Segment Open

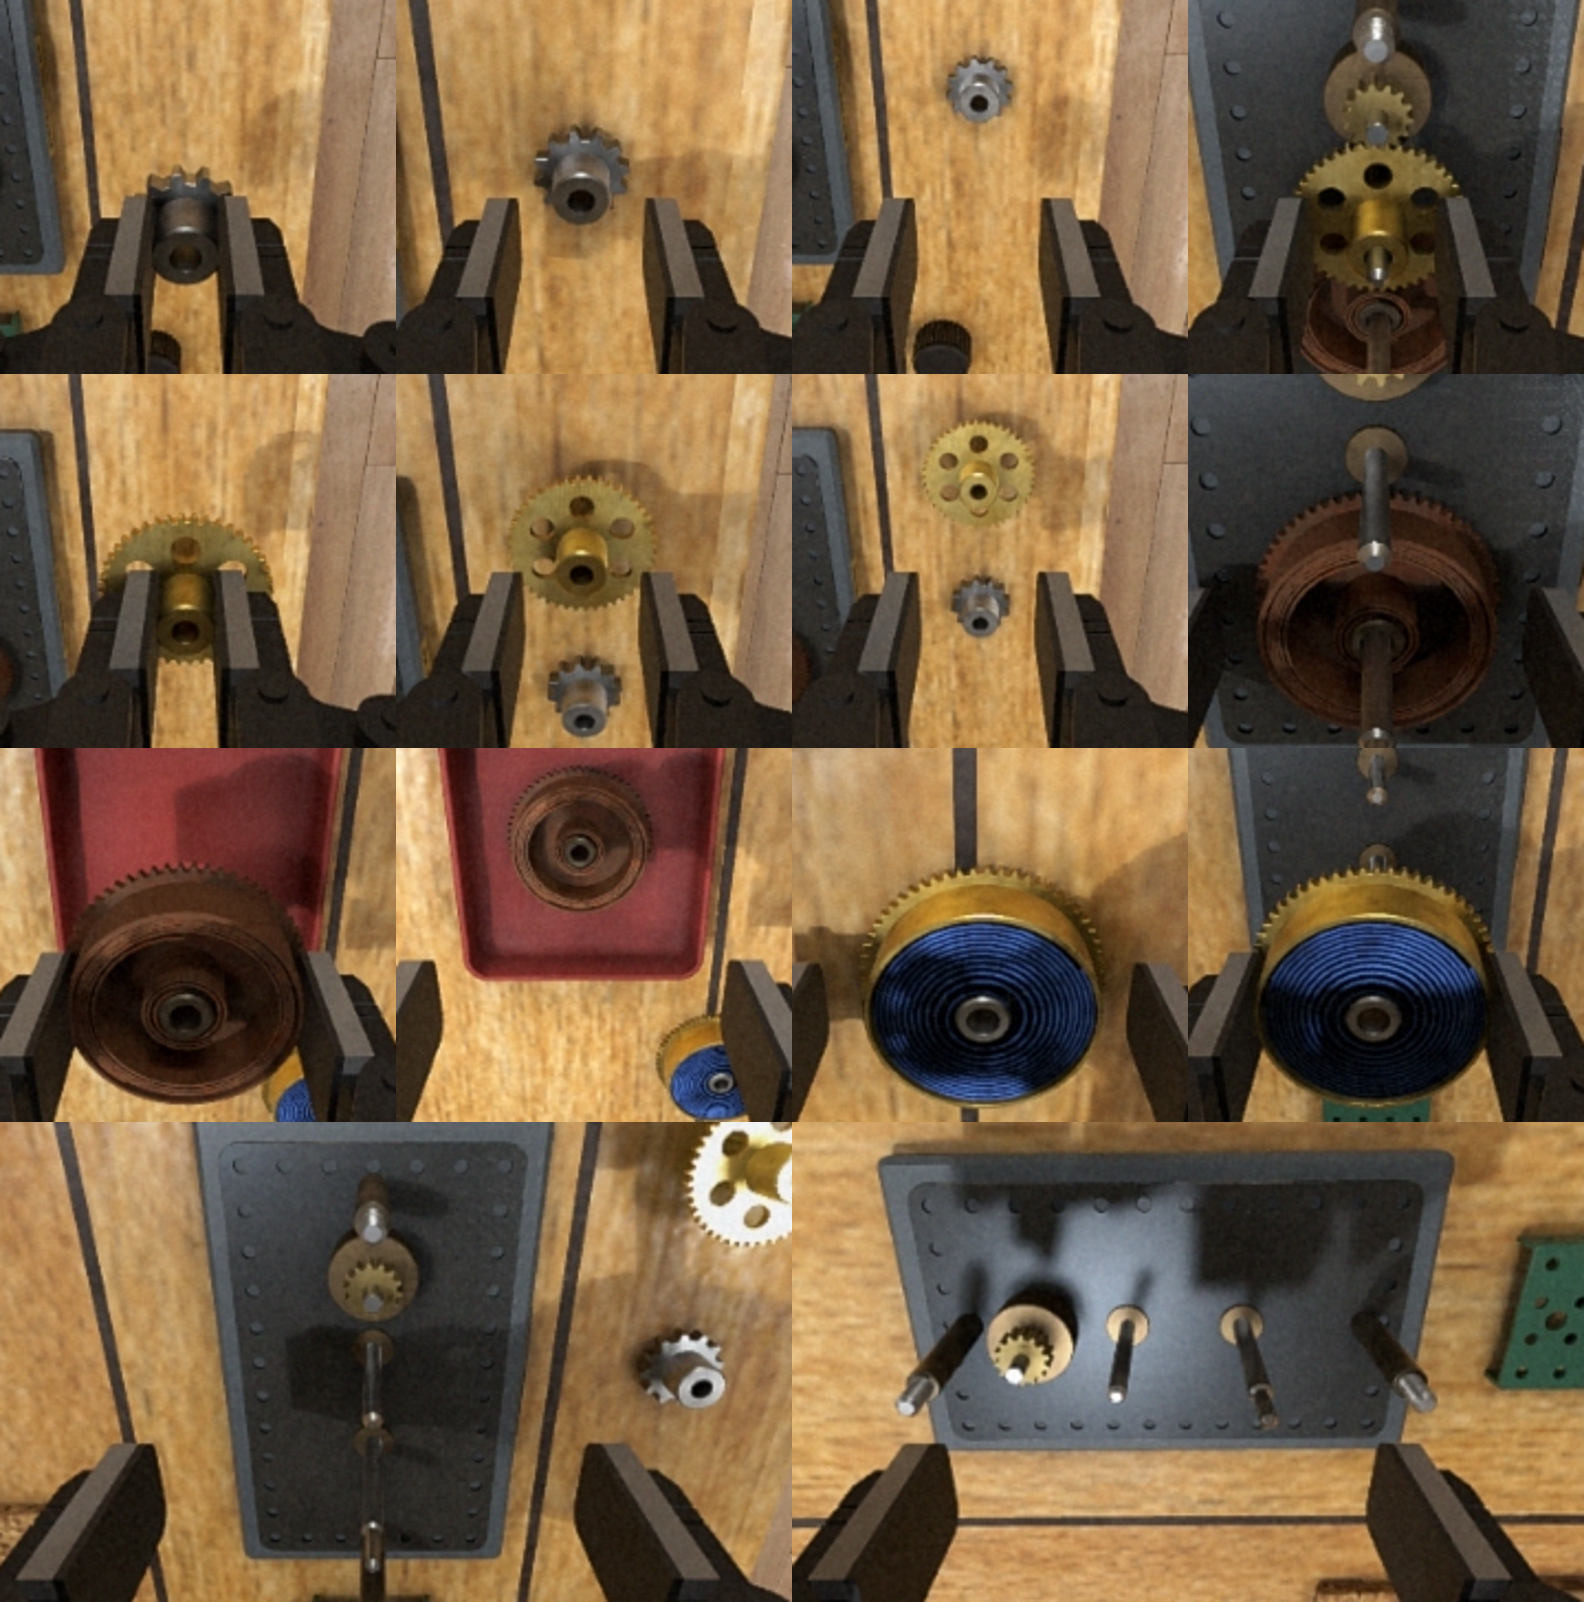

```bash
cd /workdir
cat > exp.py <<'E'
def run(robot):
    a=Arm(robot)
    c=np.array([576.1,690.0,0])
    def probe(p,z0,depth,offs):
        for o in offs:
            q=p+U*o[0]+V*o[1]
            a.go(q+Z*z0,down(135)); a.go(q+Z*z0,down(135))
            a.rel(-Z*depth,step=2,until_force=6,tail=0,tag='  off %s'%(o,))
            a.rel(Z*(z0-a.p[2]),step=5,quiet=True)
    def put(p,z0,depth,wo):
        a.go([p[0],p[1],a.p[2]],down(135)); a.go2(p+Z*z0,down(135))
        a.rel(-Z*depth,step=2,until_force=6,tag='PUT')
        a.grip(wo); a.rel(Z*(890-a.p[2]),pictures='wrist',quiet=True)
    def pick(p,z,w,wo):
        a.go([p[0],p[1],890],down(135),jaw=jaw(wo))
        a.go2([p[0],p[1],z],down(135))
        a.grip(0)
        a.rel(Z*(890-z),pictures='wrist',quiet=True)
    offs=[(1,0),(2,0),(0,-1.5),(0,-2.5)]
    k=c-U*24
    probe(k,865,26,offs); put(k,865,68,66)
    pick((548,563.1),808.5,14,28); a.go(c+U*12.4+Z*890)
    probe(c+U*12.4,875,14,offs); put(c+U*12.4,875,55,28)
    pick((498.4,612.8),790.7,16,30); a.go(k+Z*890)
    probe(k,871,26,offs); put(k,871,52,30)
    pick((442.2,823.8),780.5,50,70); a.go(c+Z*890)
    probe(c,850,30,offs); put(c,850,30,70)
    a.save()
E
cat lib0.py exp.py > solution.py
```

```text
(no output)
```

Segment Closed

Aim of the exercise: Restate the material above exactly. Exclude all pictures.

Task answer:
```bash
cd /workdir
cat > exp.py <<'E'
def run(robot):
    a=Arm(robot)
    c=np.array([576.1,690.0,0])
    def probe(p,z0,depth,offs):
        for o in offs:
            q=p+U*o[0]+V*o[1]
            a.go(q+Z*z0,down(135)); a.go(q+Z*z0,down(135))
            a.rel(-Z*depth,step=2,until_force=6,tail=0,tag='  off %s'%(o,))
            a.rel(Z*(z0-a.p[2]),step=5,quiet=True)
    def put(p,z0,depth,wo):
        a.go([p[0],p[1],a.p[2]],down(135)); a.go2(p+Z*z0,down(135))
        a.rel(-Z*depth,step=2,until_force=6,tag='PUT')
        a.grip(wo); a.rel(Z*(890-a.p[2]),pictures='wrist',quiet=True)
    def pick(p,z,w,wo):
        a.go([p[0],p[1],890],down(135),jaw=jaw(wo))
        a.go2([p[0],p[1],z],down(135))
        a.grip(0)
        a.rel(Z*(890-z),pictures='wrist',quiet=True)
    offs=[(1,0),(2,0),(0,-1.5),(0,-2.5)]
    k=c-U*24
    probe(k,865,26,offs); put(k,865,68,66)
    pick((548,563.1),808.5,14,28); a.go(c+U*12.4+Z*890)
    probe(c+U*12.4,875,14,offs); put(c+U*12.4,875,55,28)
    pick((498.4,612.8),790.7,16,30); a.go(k+Z*890)
    probe(k,871,26,offs); put(k,871,52,30)
    pick((442.2,823.8),780.5,50,70); a.go(c+Z*890)
    probe(c,850,30,offs); put(c,850,30,70)
    a.save()
E
cat lib0.py exp.py > solution.py
```

```text
(no output)
```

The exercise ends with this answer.